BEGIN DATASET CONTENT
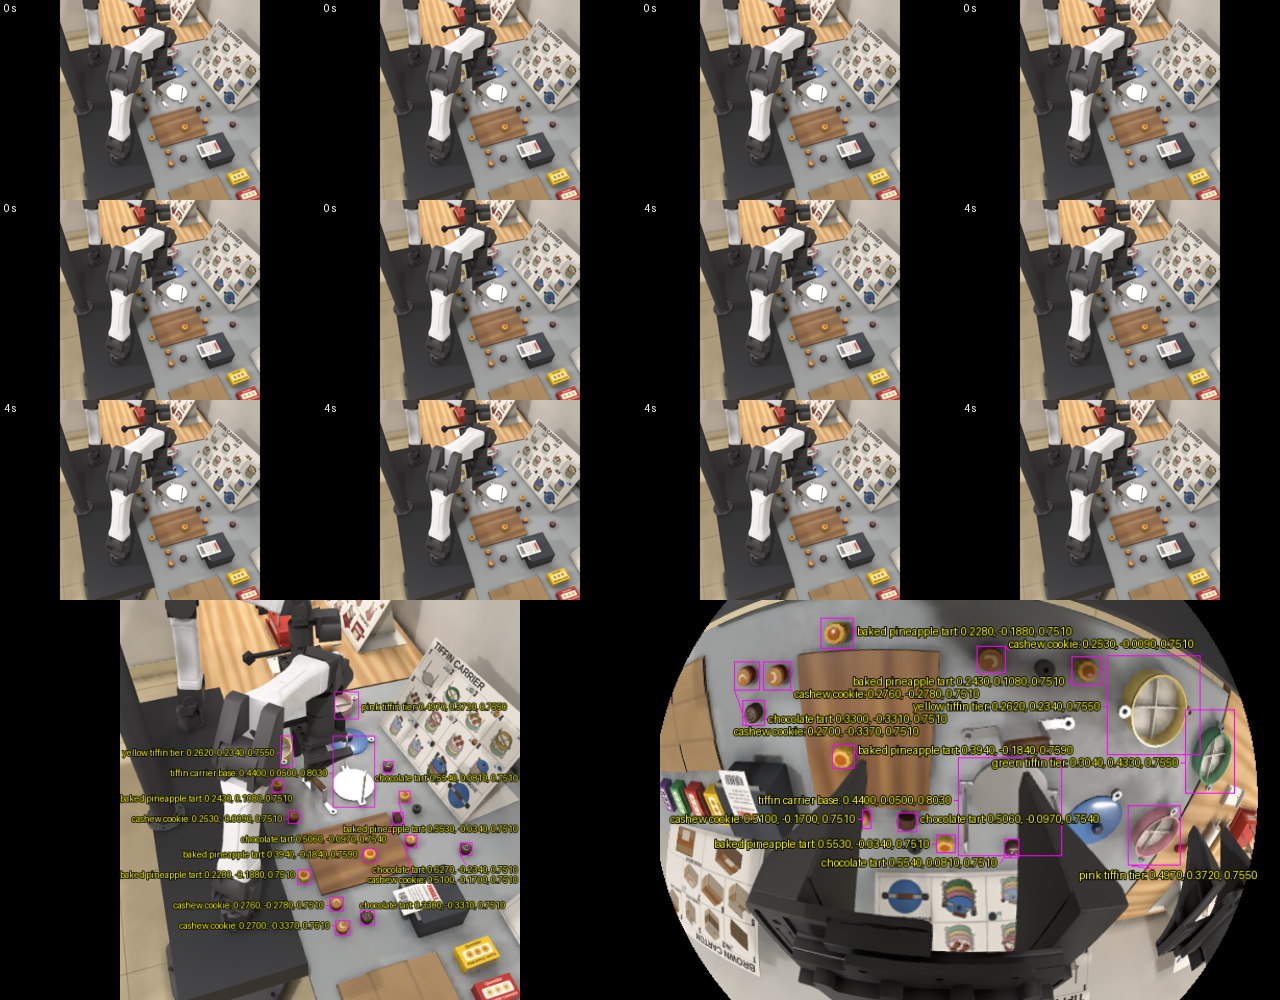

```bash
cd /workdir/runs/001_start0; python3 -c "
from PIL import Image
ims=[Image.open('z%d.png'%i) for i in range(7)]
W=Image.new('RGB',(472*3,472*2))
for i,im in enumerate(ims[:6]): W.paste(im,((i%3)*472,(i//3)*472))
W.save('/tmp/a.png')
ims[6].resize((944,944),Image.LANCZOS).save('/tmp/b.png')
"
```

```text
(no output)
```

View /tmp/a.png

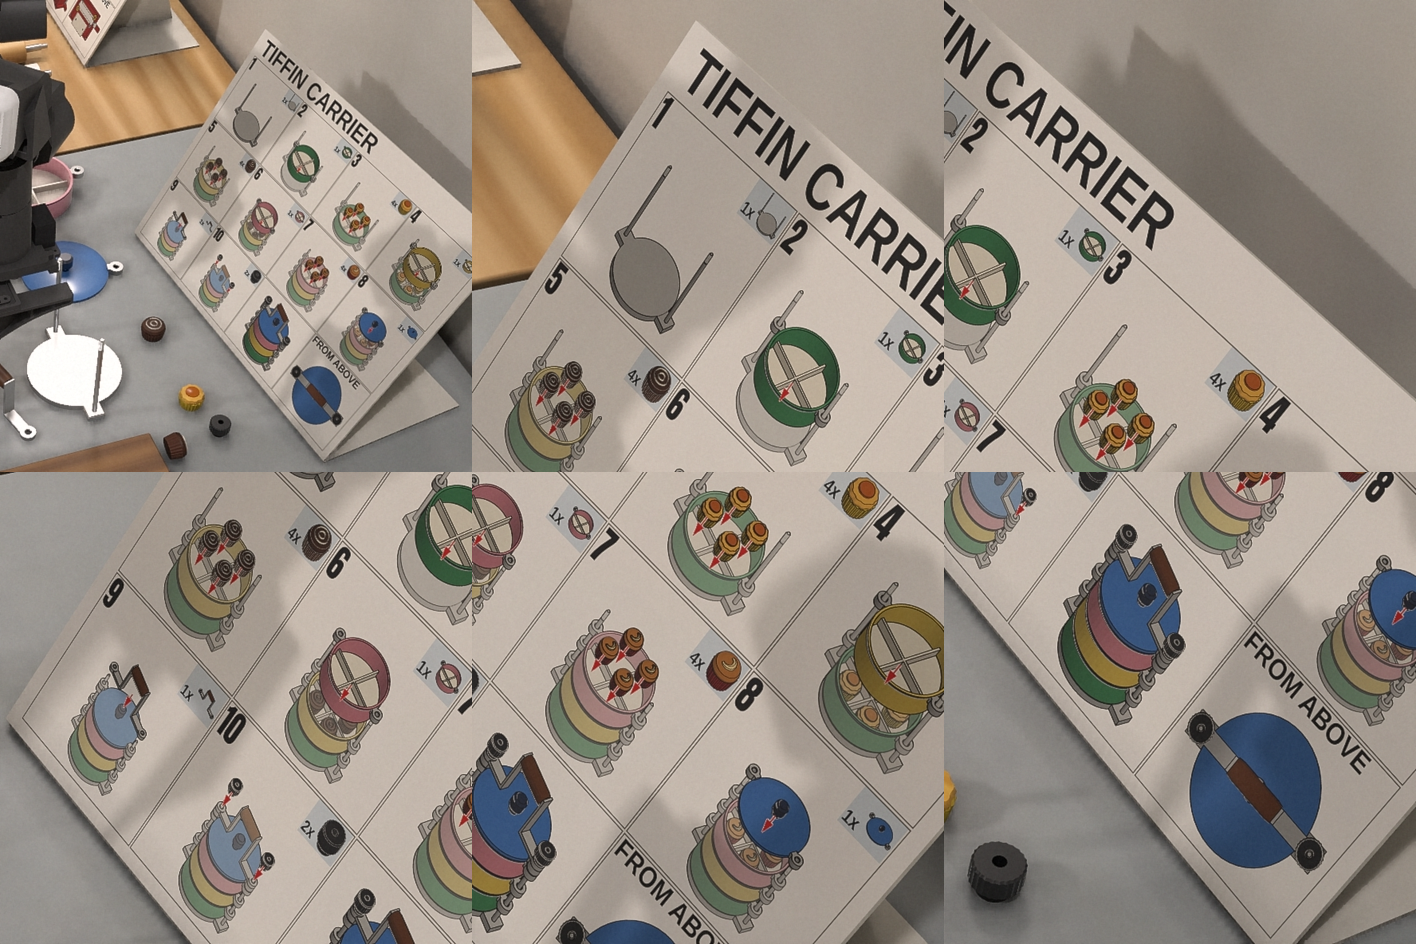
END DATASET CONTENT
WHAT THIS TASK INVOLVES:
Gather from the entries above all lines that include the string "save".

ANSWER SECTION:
W.save('/tmp/a.png')
ims[6].resize((944,944),Image.LANCZOS).save('/tmp/b.png')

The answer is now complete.